As empresas farmacêuticas que se dedicaram nas pesquisas e estudos da vacina contra a Covid-19, viram seus números até quintuplicar na bolsa de valores. Com valorizações bilionárias na bolsa de Nova York, a NYSE, as altas foram registradas desde o início da pandemia e chegaram ao auge com os bons resultados apresentados pelos testes das vacinas.

Apesar de muitas farmacêuticas ainda não terem concluído seus testes, a pandemia mostrou que é possível aumentar as cotações dessas empresas em milhões de dólares, mesmo sem ter comprovado a verdadeira eficácia de seus imunizantes. 

Quem investiu nas ações das principais farmacêuticas que pesquisaram e produziram a vacina, viram o ganho do acionista retornar de forma significativa.

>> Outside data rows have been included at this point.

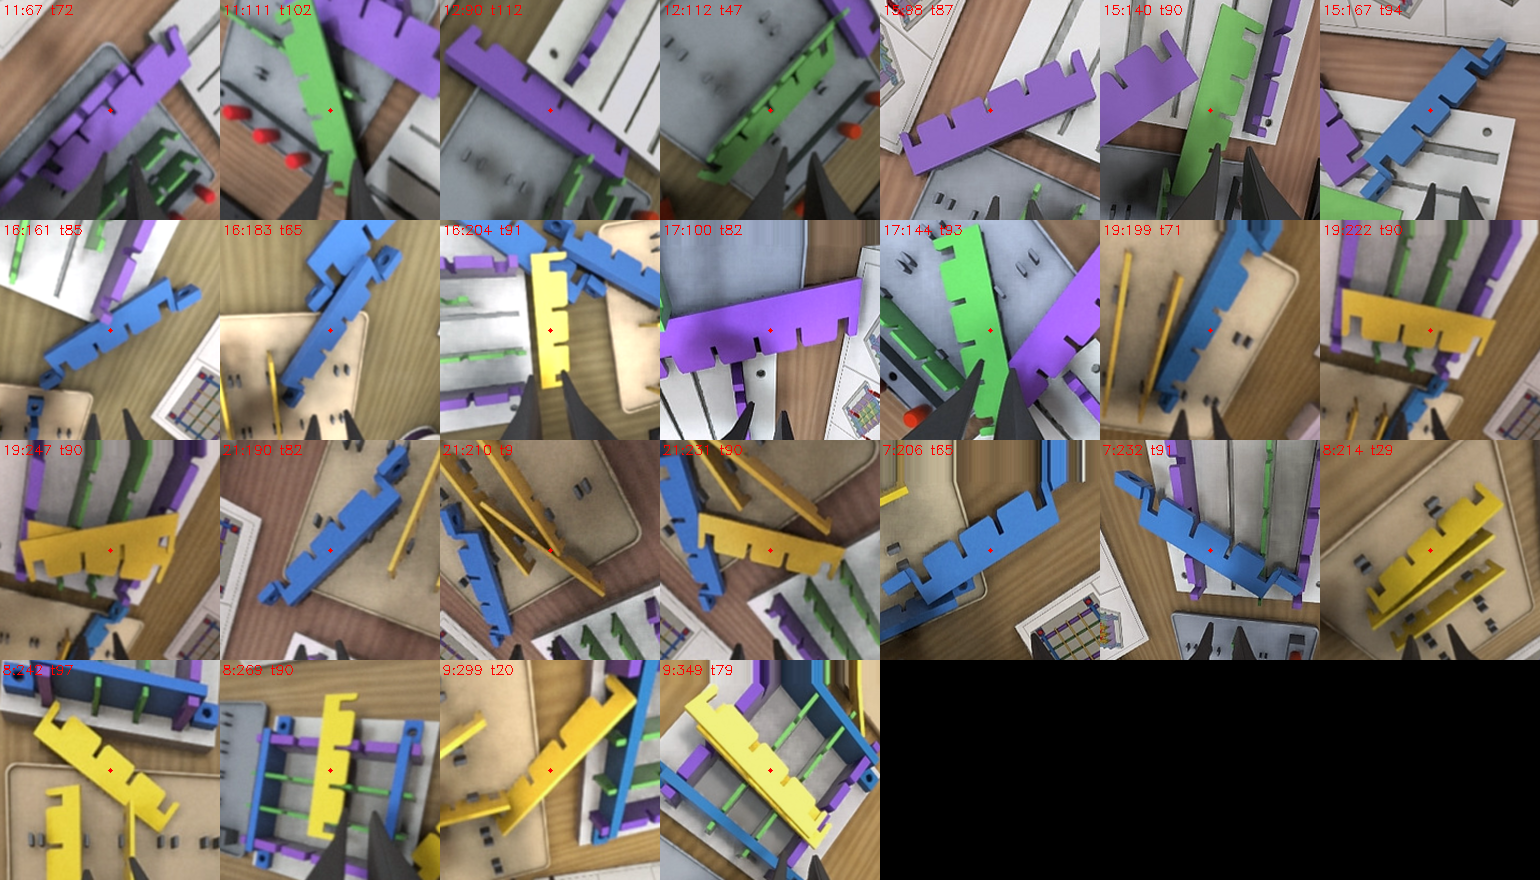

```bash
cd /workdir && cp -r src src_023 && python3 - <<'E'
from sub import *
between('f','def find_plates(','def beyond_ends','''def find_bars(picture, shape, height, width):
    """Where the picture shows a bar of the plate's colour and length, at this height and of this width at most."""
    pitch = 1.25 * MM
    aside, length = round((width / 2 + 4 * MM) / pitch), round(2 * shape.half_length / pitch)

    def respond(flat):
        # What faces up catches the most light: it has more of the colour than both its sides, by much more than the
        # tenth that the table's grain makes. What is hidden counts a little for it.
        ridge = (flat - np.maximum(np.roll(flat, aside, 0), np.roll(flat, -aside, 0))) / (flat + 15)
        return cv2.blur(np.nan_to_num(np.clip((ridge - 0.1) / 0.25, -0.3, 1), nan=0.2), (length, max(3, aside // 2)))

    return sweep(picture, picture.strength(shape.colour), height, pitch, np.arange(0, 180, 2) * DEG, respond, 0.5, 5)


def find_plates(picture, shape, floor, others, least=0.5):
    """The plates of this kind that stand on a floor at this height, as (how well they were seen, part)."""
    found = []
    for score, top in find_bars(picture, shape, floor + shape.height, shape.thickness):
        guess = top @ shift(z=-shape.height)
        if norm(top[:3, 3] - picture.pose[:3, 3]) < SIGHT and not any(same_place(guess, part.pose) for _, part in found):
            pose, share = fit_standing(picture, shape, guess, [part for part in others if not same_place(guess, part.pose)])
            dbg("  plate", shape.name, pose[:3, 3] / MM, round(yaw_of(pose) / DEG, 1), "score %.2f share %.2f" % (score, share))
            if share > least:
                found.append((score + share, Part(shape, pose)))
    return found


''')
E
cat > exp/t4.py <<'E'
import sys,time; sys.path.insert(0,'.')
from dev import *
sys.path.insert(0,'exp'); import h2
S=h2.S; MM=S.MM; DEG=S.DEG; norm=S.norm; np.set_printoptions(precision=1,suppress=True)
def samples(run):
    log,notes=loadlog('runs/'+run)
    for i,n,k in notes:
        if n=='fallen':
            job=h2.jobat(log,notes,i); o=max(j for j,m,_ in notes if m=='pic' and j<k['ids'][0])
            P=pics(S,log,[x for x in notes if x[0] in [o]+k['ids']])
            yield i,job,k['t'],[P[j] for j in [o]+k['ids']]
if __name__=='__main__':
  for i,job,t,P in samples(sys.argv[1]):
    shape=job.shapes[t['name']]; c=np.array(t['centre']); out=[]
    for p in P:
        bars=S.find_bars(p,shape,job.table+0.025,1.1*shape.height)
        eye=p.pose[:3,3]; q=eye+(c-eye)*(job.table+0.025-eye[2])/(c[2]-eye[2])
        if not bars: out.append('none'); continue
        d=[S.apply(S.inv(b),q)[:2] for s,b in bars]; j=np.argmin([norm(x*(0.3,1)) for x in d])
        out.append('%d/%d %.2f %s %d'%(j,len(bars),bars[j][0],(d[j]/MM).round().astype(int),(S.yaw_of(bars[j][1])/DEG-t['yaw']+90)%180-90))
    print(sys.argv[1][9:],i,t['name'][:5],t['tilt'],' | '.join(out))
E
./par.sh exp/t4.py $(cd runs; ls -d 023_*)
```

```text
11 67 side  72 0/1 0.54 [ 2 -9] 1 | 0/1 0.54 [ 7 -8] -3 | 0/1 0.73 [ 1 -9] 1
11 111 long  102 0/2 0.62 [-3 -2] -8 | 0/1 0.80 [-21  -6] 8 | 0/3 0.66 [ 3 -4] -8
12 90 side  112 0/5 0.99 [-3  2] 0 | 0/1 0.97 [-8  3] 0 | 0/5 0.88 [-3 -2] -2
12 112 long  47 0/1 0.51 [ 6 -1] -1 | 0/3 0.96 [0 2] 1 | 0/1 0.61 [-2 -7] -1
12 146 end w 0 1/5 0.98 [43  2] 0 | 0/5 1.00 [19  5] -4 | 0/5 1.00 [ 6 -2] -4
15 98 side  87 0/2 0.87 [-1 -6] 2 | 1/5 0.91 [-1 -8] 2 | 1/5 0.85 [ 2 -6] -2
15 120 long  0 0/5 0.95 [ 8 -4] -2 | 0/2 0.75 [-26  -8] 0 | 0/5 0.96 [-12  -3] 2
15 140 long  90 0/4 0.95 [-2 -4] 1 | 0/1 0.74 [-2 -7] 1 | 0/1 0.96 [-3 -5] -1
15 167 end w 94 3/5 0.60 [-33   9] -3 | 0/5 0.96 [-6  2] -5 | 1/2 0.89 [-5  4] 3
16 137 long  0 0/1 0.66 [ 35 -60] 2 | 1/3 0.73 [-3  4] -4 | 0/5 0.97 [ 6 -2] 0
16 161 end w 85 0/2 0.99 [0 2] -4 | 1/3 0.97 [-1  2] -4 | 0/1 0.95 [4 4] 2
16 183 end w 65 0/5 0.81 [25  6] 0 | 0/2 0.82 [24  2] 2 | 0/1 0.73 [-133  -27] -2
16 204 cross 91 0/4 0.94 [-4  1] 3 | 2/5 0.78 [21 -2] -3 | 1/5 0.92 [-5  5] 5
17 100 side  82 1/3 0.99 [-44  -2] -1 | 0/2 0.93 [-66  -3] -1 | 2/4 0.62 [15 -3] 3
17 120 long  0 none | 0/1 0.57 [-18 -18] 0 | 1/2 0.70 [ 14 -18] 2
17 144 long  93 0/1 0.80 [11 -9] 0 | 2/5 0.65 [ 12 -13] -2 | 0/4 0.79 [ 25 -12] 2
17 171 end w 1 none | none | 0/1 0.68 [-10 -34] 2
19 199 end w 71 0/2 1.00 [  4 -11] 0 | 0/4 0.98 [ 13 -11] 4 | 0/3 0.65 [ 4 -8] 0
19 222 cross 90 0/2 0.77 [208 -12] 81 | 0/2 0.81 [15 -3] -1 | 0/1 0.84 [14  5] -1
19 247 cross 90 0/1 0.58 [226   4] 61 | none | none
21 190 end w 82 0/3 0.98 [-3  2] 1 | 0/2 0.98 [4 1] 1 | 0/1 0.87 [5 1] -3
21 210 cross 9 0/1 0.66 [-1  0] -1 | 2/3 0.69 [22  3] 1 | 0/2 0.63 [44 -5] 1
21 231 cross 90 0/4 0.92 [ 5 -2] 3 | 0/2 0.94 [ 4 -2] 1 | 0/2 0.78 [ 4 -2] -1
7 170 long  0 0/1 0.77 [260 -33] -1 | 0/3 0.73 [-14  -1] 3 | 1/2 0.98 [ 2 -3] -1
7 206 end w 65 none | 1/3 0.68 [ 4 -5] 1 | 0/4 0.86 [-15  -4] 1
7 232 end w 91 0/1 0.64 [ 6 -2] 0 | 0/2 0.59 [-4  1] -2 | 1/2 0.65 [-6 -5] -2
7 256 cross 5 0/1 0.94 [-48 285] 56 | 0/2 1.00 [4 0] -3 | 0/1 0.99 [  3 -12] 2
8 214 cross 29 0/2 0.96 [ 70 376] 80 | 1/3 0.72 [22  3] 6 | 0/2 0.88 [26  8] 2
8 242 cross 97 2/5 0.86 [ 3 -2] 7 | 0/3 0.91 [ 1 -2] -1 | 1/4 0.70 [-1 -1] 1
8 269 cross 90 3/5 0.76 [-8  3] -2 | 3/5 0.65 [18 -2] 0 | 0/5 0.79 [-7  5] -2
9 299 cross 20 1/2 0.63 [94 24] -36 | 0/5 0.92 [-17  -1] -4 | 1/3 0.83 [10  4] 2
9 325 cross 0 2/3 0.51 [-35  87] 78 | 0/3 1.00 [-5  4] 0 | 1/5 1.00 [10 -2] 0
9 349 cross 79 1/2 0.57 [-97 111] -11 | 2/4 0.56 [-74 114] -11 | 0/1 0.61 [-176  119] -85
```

Mas, de fato, o que significa ações? Ganho do acionista? Bolsa de valores? Entenda esses conceitos e veja como isso impacta na sua vida.

O que é bolsa de valores?

Pense na bolsa de valores como um ambiente de negociação, em que os investidores podem comprar ou vender títulos, ações e commodities emitidos pelas empresas, que podem ser empresas públicas, privadas ou mistas. 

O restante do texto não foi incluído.